FROM OUR GRANTEES

 

AFRICAN CARIBBEAN AMERICAN PARENTS OF CHILDREN WITH DISABILITIES, INC.

They are students with labels like "truant" and "behaviorally disordered."  Their parents are told they have serious learning disabilities. 

Schools sometimes suspend or expel them rather than evaluate and intervene.  Too often, these students enter the juvenile justice system, and those who return to school then repeat the pattern.  Their parents - uninformed about the system - don't know the services available to them.

And according to data from the Connecticut State Department of Education, "they" are four times more likely to be African-American students than white.

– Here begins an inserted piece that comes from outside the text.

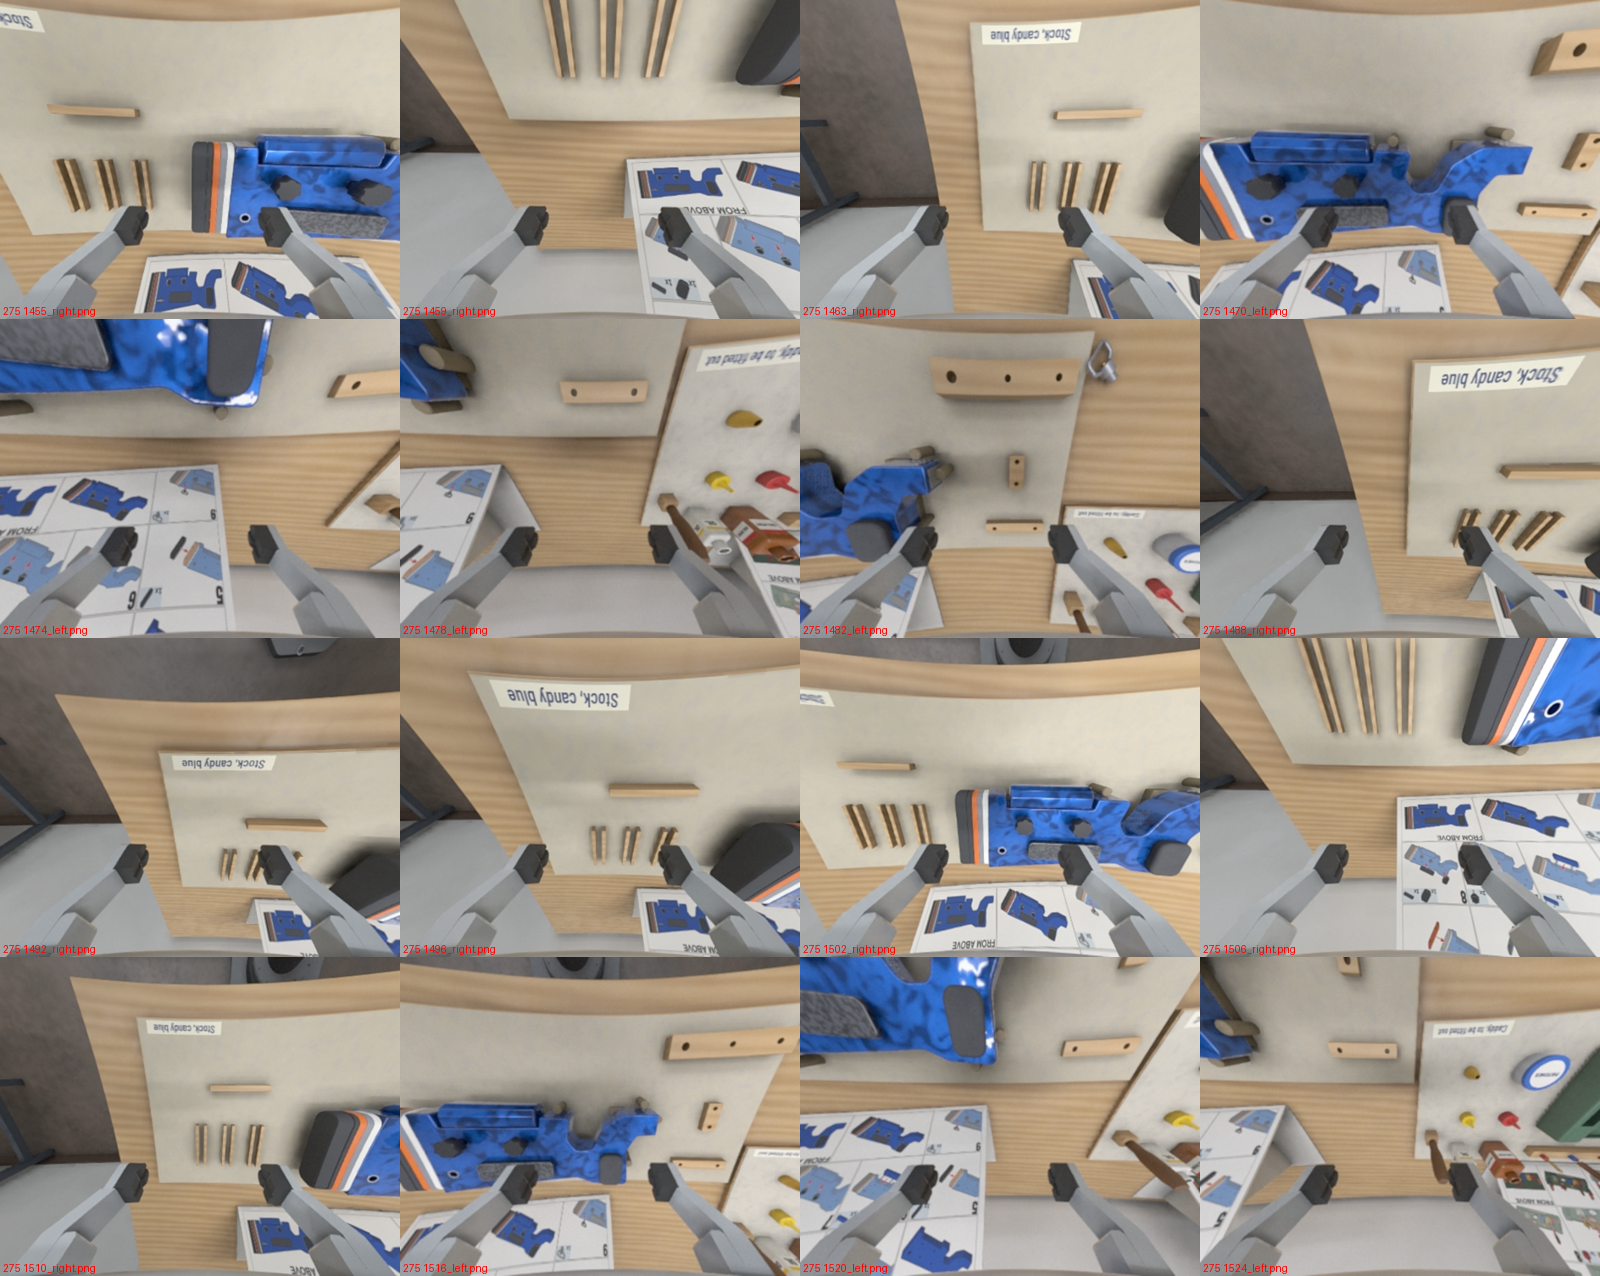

It's a destructive cycle.  But it's one that the African Caribbean American Parents of Children with Disabilities, Inc. (AFCAMP) believes can be broken through a project  supported by a one-year (April 2008-March 2009) $30,000 grant from the Connecticut Health Foundation (CT Health).  AFCAMP's project involves:

  • Annually training 75-150 Bridgeport, New Haven, Hartford and Waterbury parents and community members on families' and children's rights to services in education, child welfare, mental health and juvenile justice
  • Empowering 30 families and community members to serve as advocates for children and for changes in education, welfare, behavior health and juvenile justice

"This project promises to improve children's mental health service delivery in Connecticut and reduce racial and ethnic disparity for minority children and families receiving mental health, juvenile justice, child welfare and educational services," says Merva Jackson, AFCAMP executive director.  "It also will increase the cultural competence of these services and the workforce involved."  The tools?

  • Increased awareness and knowledge of families and communities about their children's needs and available services
  • Increased parent and community participation and advocacy in changing the system

"The disruptive types of behavior seen in youth with disabilities are often misinterpreted by schools and the juvenile justice system as delinquency," she notes.  "This failure to consider the relationship of the behavior to an individual's disability may be overlooked as a behavioral problem, when it really is a direct consequence of the child's disability."

To accomplish its goal, Hartford-based AFCAMP is recruiting families and community stakeholders in New Haven and Hartford through:

  • Parent-teacher organizations
  • Community collaboratives
  • Churches
  • Clubs and organizations
  • Grass-roots community efforts

For Jackson and AFCAMP, "The ultimate goal is to empower parents, families and community members to become their children's best advocates."